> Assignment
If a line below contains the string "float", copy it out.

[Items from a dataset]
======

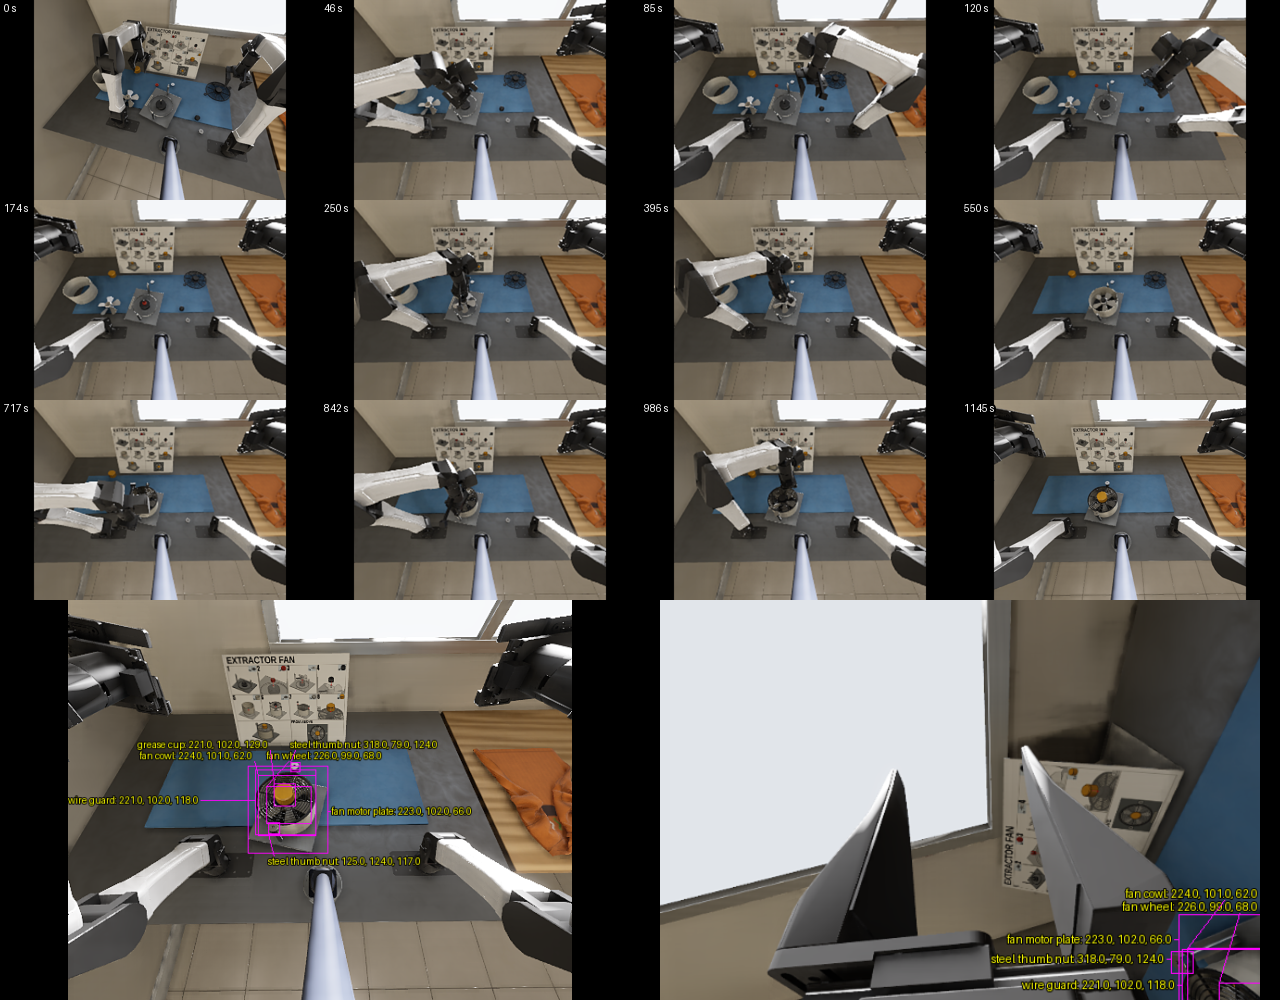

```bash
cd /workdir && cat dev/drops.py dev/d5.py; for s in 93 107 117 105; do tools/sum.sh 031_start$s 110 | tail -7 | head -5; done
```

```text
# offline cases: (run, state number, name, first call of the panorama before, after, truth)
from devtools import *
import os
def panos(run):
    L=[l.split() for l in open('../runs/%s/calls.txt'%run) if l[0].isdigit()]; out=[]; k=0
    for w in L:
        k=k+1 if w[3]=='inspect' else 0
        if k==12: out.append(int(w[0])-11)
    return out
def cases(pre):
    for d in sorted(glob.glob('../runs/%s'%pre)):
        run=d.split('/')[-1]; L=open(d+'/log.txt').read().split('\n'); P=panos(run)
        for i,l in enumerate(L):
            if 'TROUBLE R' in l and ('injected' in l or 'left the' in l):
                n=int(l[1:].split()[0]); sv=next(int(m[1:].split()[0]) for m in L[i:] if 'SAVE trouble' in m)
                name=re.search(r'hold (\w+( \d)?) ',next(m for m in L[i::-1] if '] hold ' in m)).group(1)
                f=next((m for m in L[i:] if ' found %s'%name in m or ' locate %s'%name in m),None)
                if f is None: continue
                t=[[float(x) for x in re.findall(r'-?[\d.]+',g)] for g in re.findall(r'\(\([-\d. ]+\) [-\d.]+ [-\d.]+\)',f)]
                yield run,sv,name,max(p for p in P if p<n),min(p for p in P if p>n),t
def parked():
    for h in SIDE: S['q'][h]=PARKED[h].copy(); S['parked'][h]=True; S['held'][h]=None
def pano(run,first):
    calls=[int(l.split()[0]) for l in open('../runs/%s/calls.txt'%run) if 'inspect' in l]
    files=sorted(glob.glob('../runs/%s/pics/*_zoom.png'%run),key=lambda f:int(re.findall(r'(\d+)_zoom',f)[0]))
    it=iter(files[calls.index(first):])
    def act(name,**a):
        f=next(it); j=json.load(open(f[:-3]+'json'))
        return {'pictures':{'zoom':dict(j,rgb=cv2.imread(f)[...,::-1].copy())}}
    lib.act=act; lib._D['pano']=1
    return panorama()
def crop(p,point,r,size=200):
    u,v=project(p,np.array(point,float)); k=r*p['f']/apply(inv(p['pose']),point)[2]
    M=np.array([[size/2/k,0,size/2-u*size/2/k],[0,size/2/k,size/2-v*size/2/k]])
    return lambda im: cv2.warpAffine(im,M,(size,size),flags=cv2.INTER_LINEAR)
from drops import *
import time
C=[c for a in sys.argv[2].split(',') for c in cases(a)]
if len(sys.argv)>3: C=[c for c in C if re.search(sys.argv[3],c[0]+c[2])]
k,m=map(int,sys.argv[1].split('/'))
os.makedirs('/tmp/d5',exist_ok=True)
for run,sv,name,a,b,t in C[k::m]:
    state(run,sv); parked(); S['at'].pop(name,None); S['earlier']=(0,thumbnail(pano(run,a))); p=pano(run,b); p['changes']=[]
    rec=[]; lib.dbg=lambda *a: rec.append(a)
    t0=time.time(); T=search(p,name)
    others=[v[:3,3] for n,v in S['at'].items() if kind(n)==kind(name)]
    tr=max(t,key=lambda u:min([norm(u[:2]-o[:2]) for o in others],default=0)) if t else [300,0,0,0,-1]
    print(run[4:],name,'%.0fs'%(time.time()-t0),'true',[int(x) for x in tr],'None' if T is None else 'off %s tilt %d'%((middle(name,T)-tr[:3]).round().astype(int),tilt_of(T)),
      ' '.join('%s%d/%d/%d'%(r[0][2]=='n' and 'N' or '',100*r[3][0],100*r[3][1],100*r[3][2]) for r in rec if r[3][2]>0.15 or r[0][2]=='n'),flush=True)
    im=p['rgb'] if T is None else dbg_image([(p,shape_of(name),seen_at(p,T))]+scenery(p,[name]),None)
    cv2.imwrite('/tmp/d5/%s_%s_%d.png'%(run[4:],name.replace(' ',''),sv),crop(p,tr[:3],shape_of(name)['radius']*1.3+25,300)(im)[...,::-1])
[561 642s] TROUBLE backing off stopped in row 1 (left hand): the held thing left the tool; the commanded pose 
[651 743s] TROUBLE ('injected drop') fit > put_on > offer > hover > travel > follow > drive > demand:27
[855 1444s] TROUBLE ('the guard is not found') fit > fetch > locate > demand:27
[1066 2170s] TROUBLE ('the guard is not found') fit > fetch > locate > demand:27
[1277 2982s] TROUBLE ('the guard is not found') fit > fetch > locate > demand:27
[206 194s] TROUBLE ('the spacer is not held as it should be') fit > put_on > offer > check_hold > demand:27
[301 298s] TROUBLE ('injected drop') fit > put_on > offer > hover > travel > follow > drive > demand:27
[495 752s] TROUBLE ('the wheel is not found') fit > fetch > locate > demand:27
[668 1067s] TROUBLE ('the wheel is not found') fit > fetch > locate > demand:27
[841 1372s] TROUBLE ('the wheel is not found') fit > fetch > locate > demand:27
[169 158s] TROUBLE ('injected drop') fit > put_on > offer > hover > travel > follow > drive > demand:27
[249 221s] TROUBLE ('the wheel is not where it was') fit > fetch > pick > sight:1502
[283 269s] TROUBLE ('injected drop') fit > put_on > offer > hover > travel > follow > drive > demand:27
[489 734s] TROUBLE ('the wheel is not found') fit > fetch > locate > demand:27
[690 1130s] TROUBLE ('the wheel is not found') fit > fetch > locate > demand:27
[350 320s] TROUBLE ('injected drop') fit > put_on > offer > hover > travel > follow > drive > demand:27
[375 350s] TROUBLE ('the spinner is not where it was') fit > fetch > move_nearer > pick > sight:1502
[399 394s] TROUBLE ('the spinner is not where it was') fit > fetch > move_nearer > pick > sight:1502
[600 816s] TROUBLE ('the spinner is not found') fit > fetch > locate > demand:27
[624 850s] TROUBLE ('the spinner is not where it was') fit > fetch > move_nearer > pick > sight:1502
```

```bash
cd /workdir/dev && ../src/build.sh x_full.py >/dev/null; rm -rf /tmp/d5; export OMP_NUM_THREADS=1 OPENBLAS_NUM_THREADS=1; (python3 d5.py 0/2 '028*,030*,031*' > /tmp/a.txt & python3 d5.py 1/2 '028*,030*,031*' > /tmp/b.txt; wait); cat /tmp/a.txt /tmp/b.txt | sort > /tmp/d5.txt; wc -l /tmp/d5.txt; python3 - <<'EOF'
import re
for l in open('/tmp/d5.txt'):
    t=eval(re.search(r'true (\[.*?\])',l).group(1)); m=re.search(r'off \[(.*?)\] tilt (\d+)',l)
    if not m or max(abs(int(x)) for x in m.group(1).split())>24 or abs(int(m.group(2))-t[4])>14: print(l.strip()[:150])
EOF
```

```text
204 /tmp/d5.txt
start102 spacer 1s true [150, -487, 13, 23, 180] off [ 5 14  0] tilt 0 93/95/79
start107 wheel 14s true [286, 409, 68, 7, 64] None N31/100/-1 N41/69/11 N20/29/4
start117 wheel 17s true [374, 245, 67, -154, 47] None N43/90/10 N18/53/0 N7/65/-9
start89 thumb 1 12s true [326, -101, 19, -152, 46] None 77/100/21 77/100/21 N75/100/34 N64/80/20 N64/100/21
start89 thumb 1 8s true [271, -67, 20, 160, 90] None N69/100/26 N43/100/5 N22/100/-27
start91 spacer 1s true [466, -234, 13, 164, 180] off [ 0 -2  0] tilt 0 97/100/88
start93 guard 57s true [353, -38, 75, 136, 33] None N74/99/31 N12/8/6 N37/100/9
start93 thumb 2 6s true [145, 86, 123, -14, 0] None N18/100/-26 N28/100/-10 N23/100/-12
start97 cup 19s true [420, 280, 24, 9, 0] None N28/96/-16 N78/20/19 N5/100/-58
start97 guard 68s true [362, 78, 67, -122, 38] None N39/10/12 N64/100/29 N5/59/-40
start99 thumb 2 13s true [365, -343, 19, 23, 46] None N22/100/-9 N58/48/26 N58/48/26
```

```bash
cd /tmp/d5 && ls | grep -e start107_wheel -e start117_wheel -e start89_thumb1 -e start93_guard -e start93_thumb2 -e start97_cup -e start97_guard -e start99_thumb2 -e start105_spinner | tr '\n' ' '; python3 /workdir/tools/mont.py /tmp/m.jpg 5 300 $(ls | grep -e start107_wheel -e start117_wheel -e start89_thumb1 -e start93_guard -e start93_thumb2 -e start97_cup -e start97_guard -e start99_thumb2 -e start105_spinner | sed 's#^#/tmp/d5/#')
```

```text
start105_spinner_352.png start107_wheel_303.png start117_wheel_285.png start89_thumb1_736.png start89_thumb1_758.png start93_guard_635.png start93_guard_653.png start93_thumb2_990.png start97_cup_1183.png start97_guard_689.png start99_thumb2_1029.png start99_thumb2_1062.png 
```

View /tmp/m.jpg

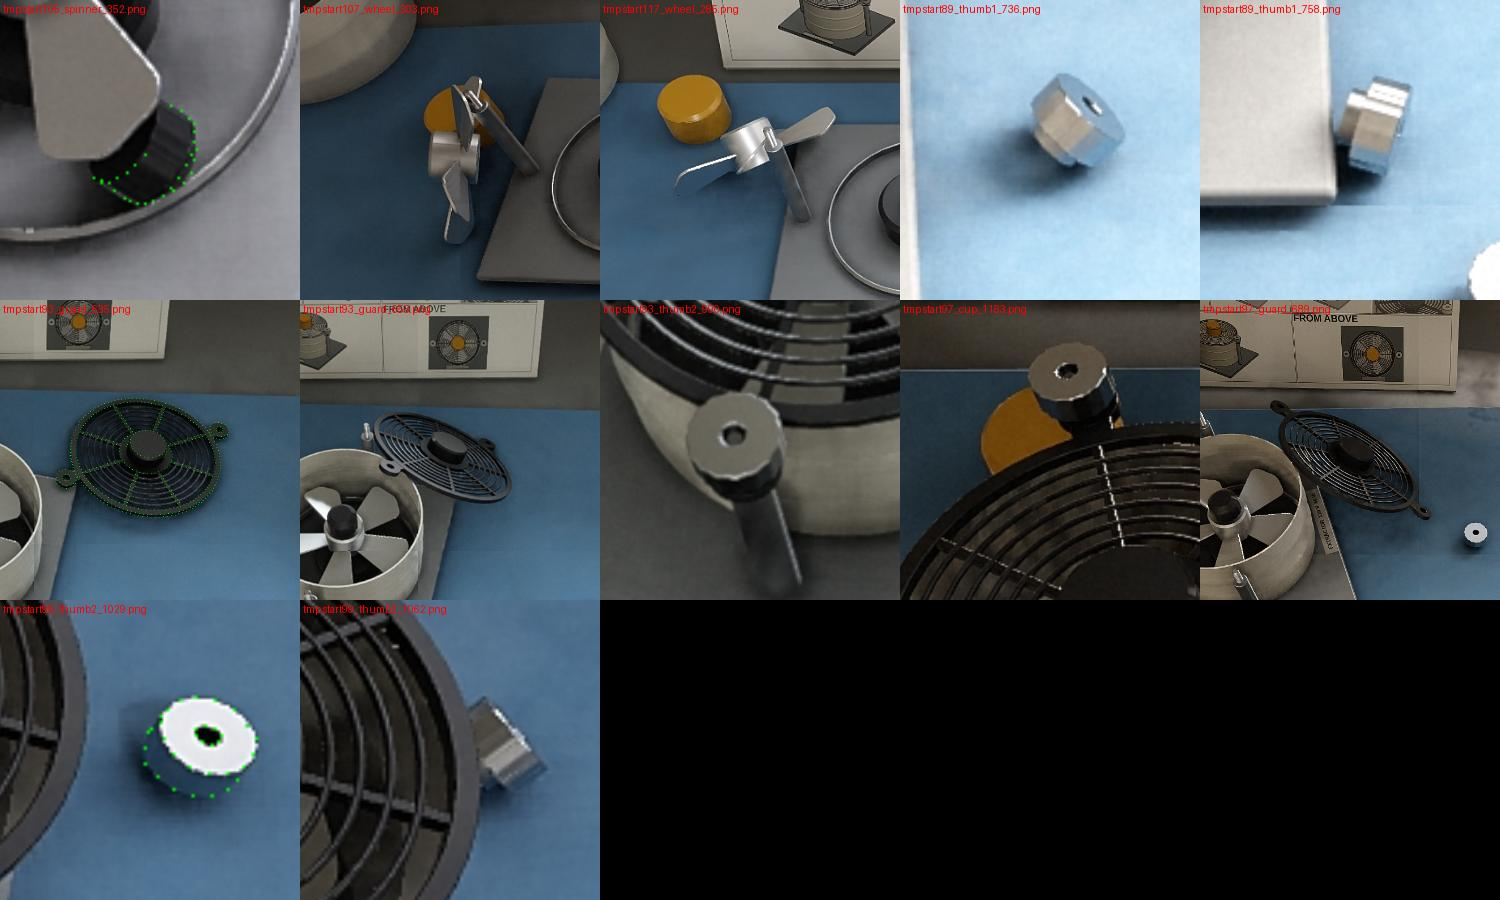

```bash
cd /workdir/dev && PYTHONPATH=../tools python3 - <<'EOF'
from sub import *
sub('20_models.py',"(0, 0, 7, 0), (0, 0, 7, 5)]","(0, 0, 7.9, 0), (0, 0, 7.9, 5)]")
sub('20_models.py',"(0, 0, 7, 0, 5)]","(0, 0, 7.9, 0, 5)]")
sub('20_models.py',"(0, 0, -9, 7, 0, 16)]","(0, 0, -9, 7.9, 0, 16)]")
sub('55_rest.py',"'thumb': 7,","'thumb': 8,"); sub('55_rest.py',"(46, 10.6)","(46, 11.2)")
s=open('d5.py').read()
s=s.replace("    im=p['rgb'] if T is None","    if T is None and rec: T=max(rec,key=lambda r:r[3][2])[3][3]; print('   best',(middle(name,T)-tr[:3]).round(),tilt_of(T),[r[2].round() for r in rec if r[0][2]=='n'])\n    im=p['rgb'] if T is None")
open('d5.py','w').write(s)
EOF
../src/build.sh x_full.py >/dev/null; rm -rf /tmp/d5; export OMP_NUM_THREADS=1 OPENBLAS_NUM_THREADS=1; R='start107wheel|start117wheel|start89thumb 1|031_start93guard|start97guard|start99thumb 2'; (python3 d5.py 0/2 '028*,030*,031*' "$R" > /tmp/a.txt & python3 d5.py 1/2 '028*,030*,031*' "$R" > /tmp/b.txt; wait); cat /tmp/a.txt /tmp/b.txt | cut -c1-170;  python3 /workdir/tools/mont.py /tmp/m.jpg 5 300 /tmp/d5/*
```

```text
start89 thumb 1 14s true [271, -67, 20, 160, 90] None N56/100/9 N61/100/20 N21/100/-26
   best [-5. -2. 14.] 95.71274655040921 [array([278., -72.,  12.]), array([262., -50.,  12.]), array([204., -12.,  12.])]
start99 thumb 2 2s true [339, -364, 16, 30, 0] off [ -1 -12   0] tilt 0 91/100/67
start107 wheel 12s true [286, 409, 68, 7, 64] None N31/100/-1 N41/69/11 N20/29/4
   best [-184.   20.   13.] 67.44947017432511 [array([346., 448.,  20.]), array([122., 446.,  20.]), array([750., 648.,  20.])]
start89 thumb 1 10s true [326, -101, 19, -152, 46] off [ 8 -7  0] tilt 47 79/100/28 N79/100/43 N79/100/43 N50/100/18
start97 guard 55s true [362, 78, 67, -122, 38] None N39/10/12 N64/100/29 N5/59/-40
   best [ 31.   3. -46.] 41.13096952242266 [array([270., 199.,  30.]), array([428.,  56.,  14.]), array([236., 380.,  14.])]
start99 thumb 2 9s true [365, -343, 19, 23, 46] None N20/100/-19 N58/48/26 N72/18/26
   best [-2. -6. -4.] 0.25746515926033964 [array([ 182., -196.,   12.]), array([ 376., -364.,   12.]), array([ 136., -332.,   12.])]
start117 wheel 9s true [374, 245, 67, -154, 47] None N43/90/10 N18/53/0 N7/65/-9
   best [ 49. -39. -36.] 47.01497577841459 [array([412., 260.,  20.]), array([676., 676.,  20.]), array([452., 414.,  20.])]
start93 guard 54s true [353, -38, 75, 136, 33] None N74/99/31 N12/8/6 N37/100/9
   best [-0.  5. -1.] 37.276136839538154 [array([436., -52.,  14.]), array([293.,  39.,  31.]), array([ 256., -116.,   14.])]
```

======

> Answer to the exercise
                t=[[float(x) for x in re.findall(r'-?[\d.]+',g)] for g in re.findall(r'\(\([-\d. ]+\) [-\d.]+ [-\d.]+\)',f)]
    u,v=project(p,np.array(point,float)); k=r*p['f']/apply(inv(p['pose']),point)[2]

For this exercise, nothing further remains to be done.